Richard Perry, the man I live with, has Parkinson’s. He’s had it for over 10 years. He told me about it 4 and a half years ago on our first date. I knew it was a disease with no cure but he seemed so strong. He’s tall, well-built, athletic, despite the fact that childhood polio has left one leg without muscle from the knee down. I remember the first time I went to his house for dinner. I was on crutches because I’d had knee replacement surgery 10 days before. I looked at him walk and said, “wait a minute, I’m the one who’s suppose to be limping. What gives?” He laughed and told me about the polio. It’s a funny thing about Richard: He tends to laugh when confronted with challenges. He also said that he would lick the Parkinson’s. I said to myself, “No he won’t. There won’t be a cure in his lifetime.” But, Frankly, I didn’t pay it much heed. After all, it was just a date.
But then there comes love and I entered a committed relationship and I said, “Richard, if you don’t take your disease seriously and become an expert in it so you know exactly what your options are, I’m not hanging around.” And he did–become an expert. He has a top notch motor-disorder neurologist, he works out every day, does yoga, he takes his meds (well, I do have to remind him sometimes because, when his symptoms were getting worse, I went with him to see the doctor and learned that the timing of the meds is critical). Who knew. Seems I have to become an expert as well. After all, the disease has a long arc–20 or more years, and it’s not directly life threatening–so they refer to ‘living with Parkinson’s.’
I’ve learned that Parkinson’s is what the doctor calls a ’boutique disease’ meaning it affects each person a little to a lot differently. Some people’s torsos sway (one of Richard’s symptoms), some have very visible tremors. In some people it can affect swallowing, balance, cognition– the voice can become so soft it’s hard to hear. Richard stuttered as a young boy (though he won the public speaking competition in school 4 years in a row and doesn’t stutter when he is interviewed or making a speech) and so Parkinson’s, like all villains, has taken aim at his weak links–the stutter and the walking.
I discussed with Richard the pros and cons of writing a blog about his disease and we decided I should do it because his symptoms are increasing and I felt it was better that people know why he sometimes sways or staggers or stutters rather than them thinking he was drunk (which has happened) or just out of it. That’s another common symptom of this disease–loss of affect. The brain chemical transmitter dopamine is reduced in Parkinson’s patients.
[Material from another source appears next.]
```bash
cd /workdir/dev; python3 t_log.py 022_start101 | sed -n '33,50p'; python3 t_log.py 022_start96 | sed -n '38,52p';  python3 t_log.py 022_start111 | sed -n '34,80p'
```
Dopamine has many functions, one of which can enable positive moods. When dopamine levels are reduced, muscle slackness can cause a person to look blank, uninterested, when, in fact, that isn’t the case. (Richard never seems to be in a bad mood.)
Since we’ve been together I’ve been sick a lot (I have a weak immune system) and have had numerous surgeries–knee, hip, back, thumb, etc due to osteo-arthritis. Richard has never even had a cold. He brings me meals in bed and ministers to my needs when I’m sick. I think a lot about all this. He’s much more of a caregiver than I am. I don’t see myself as an especially nurturing type. Still… I do believe my angels have put me in this situation for a reason. I am to learn from this, including upping my quotient of empathy and understanding; matching Richard’s level of kindness. (No one teaches courses on relationships to teenagers. If they did, maybe kids would learn to look for–among all the more talked about things–KINDNESS in a partner. Seventy-something is kinda late to figure that out, doncha know.)
Richard and I are both grateful that more and more people are talking about their Parkinson’s Disease, most especially and importantly, Michael J. Fox. So, with this blog, we’re publicly joining the discourse.